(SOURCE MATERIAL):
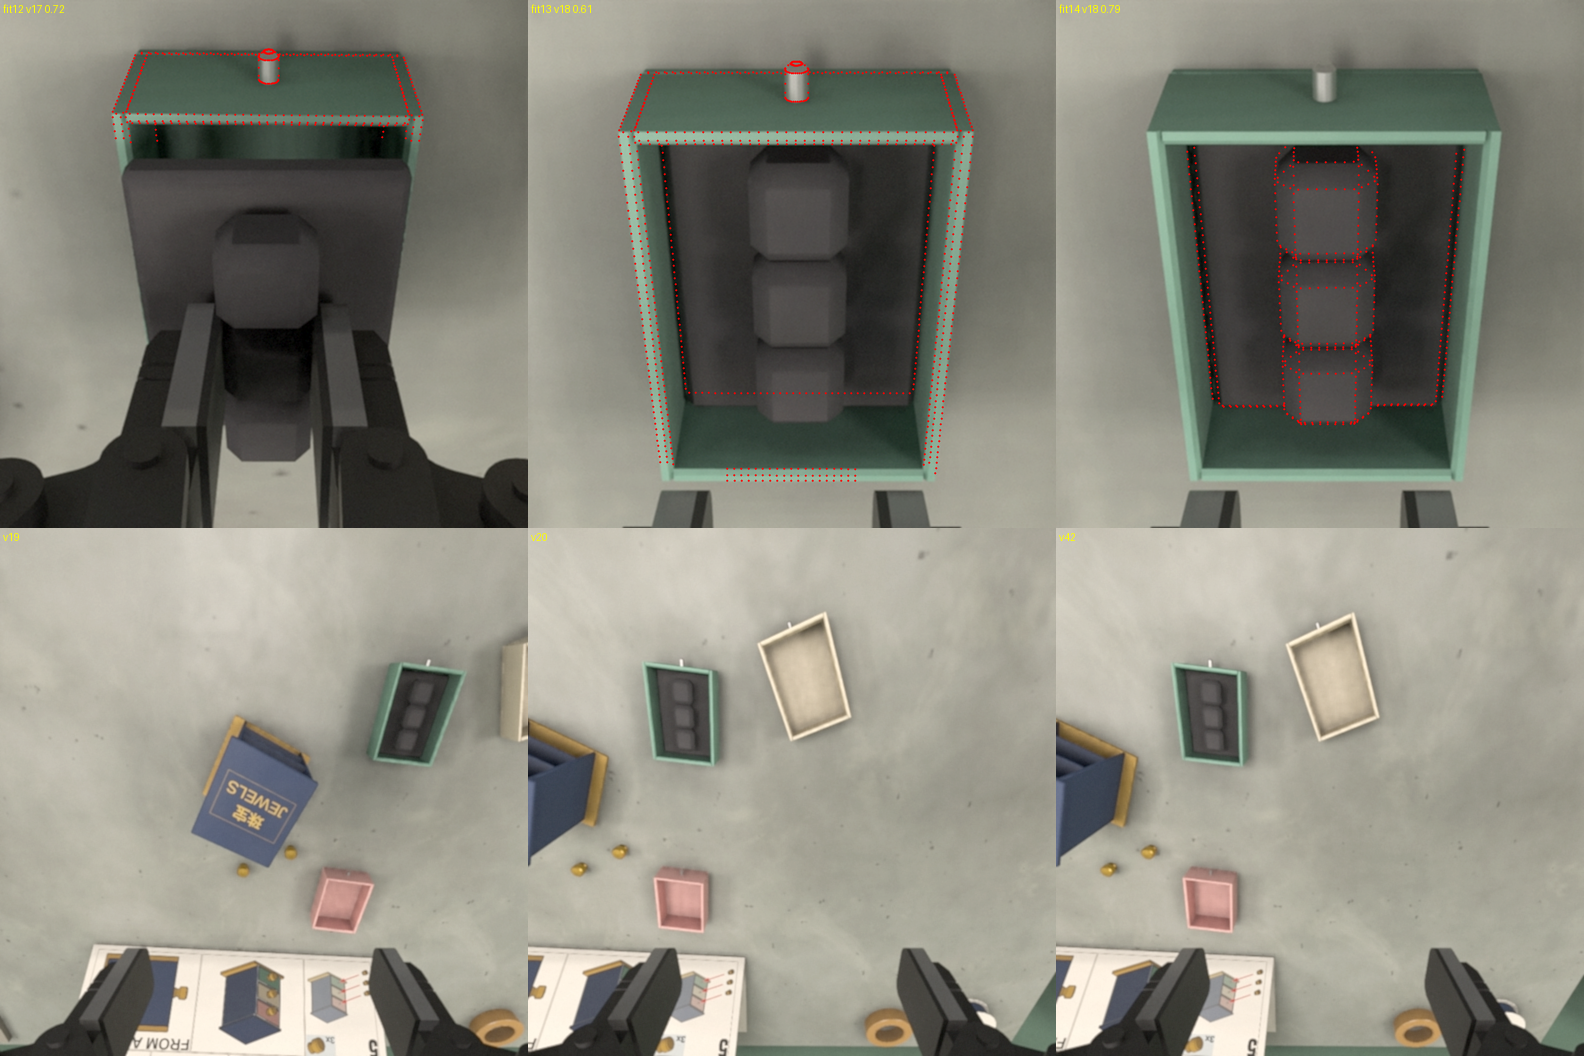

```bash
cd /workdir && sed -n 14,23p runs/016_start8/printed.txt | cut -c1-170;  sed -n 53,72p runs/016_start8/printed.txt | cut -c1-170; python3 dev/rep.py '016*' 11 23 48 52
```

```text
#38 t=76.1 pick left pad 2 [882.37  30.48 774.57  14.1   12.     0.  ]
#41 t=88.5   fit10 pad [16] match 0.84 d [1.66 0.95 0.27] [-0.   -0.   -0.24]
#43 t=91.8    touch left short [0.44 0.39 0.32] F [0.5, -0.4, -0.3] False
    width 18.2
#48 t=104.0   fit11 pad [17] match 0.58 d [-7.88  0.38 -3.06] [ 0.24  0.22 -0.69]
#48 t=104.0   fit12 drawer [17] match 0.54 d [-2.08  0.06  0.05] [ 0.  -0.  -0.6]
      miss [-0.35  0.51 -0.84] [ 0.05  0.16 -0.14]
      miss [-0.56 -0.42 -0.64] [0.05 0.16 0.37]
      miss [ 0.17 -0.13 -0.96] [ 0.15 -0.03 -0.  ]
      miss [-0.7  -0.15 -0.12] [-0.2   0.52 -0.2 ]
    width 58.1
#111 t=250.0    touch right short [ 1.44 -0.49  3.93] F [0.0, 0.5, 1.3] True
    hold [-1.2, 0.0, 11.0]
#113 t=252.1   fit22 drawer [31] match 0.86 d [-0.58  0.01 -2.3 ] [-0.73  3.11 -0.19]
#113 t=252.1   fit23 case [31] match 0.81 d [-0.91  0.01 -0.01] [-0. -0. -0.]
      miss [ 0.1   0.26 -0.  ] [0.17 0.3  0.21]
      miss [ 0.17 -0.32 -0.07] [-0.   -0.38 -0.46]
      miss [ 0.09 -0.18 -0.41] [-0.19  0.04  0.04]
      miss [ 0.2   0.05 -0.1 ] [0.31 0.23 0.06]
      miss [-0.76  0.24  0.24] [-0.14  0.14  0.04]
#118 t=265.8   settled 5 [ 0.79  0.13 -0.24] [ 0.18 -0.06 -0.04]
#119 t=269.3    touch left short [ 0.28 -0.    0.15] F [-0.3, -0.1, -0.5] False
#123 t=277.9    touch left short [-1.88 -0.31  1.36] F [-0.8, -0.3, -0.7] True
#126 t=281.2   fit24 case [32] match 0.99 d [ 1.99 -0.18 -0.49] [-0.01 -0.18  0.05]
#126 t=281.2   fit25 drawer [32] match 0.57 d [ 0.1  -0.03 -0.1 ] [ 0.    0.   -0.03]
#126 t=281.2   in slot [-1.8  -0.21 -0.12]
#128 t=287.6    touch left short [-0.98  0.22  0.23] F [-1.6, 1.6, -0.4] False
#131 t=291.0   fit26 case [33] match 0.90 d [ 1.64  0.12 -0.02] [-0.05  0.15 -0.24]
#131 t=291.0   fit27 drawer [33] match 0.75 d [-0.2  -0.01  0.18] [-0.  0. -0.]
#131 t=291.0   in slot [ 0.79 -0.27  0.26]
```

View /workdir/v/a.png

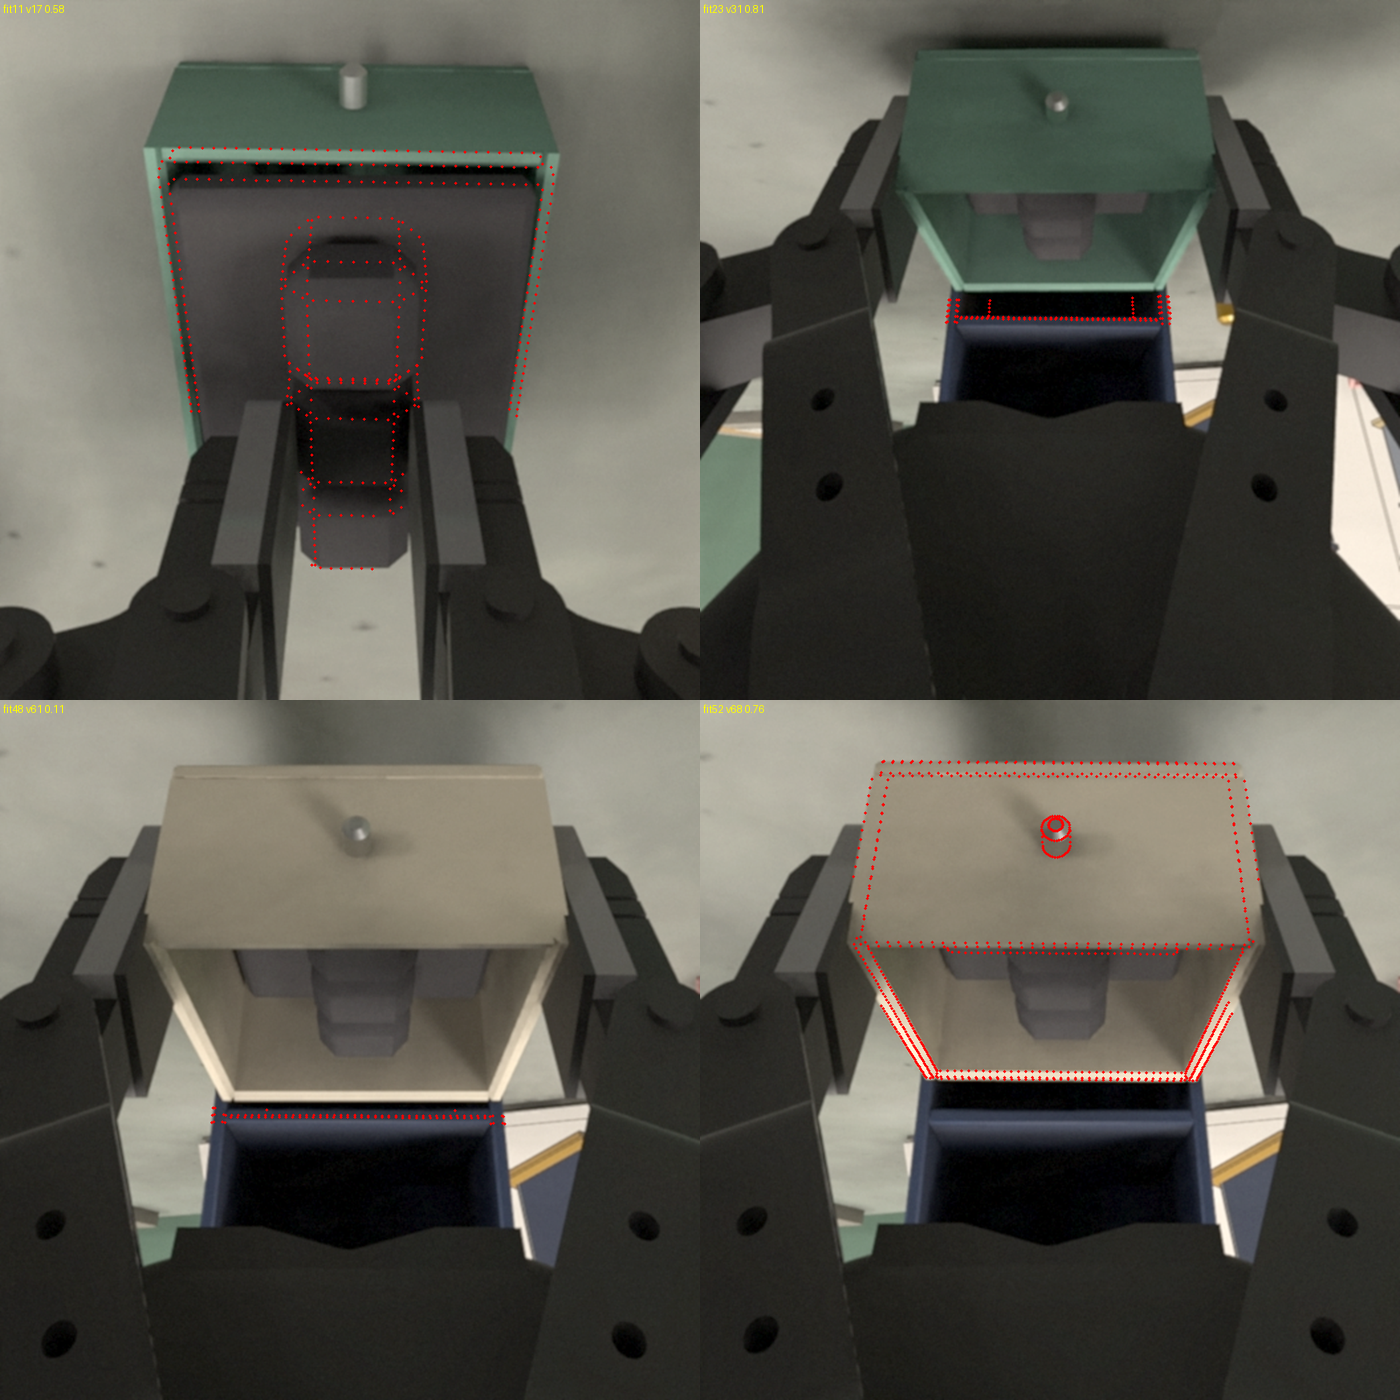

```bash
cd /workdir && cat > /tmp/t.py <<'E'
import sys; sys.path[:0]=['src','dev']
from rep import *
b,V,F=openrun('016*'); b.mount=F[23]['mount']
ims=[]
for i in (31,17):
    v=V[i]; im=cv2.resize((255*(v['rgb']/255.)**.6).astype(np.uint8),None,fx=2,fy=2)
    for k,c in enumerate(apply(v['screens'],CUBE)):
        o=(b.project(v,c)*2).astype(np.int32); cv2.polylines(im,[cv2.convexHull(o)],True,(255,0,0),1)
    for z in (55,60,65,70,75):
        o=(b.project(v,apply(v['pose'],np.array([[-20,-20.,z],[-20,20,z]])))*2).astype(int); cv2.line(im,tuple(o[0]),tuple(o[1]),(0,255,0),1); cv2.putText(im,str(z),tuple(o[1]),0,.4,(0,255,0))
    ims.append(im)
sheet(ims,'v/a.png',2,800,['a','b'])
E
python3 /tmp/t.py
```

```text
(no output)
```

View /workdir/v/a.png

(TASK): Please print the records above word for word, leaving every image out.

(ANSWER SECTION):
```bash
cd /workdir && sed -n 14,23p runs/016_start8/printed.txt | cut -c1-170;  sed -n 53,72p runs/016_start8/printed.txt | cut -c1-170; python3 dev/rep.py '016*' 11 23 48 52
```

```text
#38 t=76.1 pick left pad 2 [882.37  30.48 774.57  14.1   12.     0.  ]
#41 t=88.5   fit10 pad [16] match 0.84 d [1.66 0.95 0.27] [-0.   -0.   -0.24]
#43 t=91.8    touch left short [0.44 0.39 0.32] F [0.5, -0.4, -0.3] False
    width 18.2
#48 t=104.0   fit11 pad [17] match 0.58 d [-7.88  0.38 -3.06] [ 0.24  0.22 -0.69]
#48 t=104.0   fit12 drawer [17] match 0.54 d [-2.08  0.06  0.05] [ 0.  -0.  -0.6]
      miss [-0.35  0.51 -0.84] [ 0.05  0.16 -0.14]
      miss [-0.56 -0.42 -0.64] [0.05 0.16 0.37]
      miss [ 0.17 -0.13 -0.96] [ 0.15 -0.03 -0.  ]
      miss [-0.7  -0.15 -0.12] [-0.2   0.52 -0.2 ]
    width 58.1
#111 t=250.0    touch right short [ 1.44 -0.49  3.93] F [0.0, 0.5, 1.3] True
    hold [-1.2, 0.0, 11.0]
#113 t=252.1   fit22 drawer [31] match 0.86 d [-0.58  0.01 -2.3 ] [-0.73  3.11 -0.19]
#113 t=252.1   fit23 case [31] match 0.81 d [-0.91  0.01 -0.01] [-0. -0. -0.]
      miss [ 0.1   0.26 -0.  ] [0.17 0.3  0.21]
      miss [ 0.17 -0.32 -0.07] [-0.   -0.38 -0.46]
      miss [ 0.09 -0.18 -0.41] [-0.19  0.04  0.04]
      miss [ 0.2   0.05 -0.1 ] [0.31 0.23 0.06]
      miss [-0.76  0.24  0.24] [-0.14  0.14  0.04]
#118 t=265.8   settled 5 [ 0.79  0.13 -0.24] [ 0.18 -0.06 -0.04]
#119 t=269.3    touch left short [ 0.28 -0.    0.15] F [-0.3, -0.1, -0.5] False
#123 t=277.9    touch left short [-1.88 -0.31  1.36] F [-0.8, -0.3, -0.7] True
#126 t=281.2   fit24 case [32] match 0.99 d [ 1.99 -0.18 -0.49] [-0.01 -0.18  0.05]
#126 t=281.2   fit25 drawer [32] match 0.57 d [ 0.1  -0.03 -0.1 ] [ 0.    0.   -0.03]
#126 t=281.2   in slot [-1.8  -0.21 -0.12]
#128 t=287.6    touch left short [-0.98  0.22  0.23] F [-1.6, 1.6, -0.4] False
#131 t=291.0   fit26 case [33] match 0.90 d [ 1.64  0.12 -0.02] [-0.05  0.15 -0.24]
#131 t=291.0   fit27 drawer [33] match 0.75 d [-0.2  -0.01  0.18] [-0.  0. -0.]
#131 t=291.0   in slot [ 0.79 -0.27  0.26]
```

View /workdir/v/a.png


```bash
cd /workdir && cat > /tmp/t.py <<'E'
import sys; sys.path[:0]=['src','dev']
from rep import *
b,V,F=openrun('016*'); b.mount=F[23]['mount']
ims=[]
for i in (31,17):
    v=V[i]; im=cv2.resize((255*(v['rgb']/255.)**.6).astype(np.uint8),None,fx=2,fy=2)
    for k,c in enumerate(apply(v['screens'],CUBE)):
        o=(b.project(v,c)*2).astype(np.int32); cv2.polylines(im,[cv2.convexHull(o)],True,(255,0,0),1)
    for z in (55,60,65,70,75):
        o=(b.project(v,apply(v['pose'],np.array([[-20,-20.,z],[-20,20,z]])))*2).astype(int); cv2.line(im,tuple(o[0]),tuple(o[1]),(0,255,0),1); cv2.putText(im,str(z),tuple(o[1]),0,.4,(0,255,0))
    ims.append(im)
sheet(ims,'v/a.png',2,800,['a','b'])
E
python3 /tmp/t.py
```

```text
(no output)
```

View /workdir/v/a.png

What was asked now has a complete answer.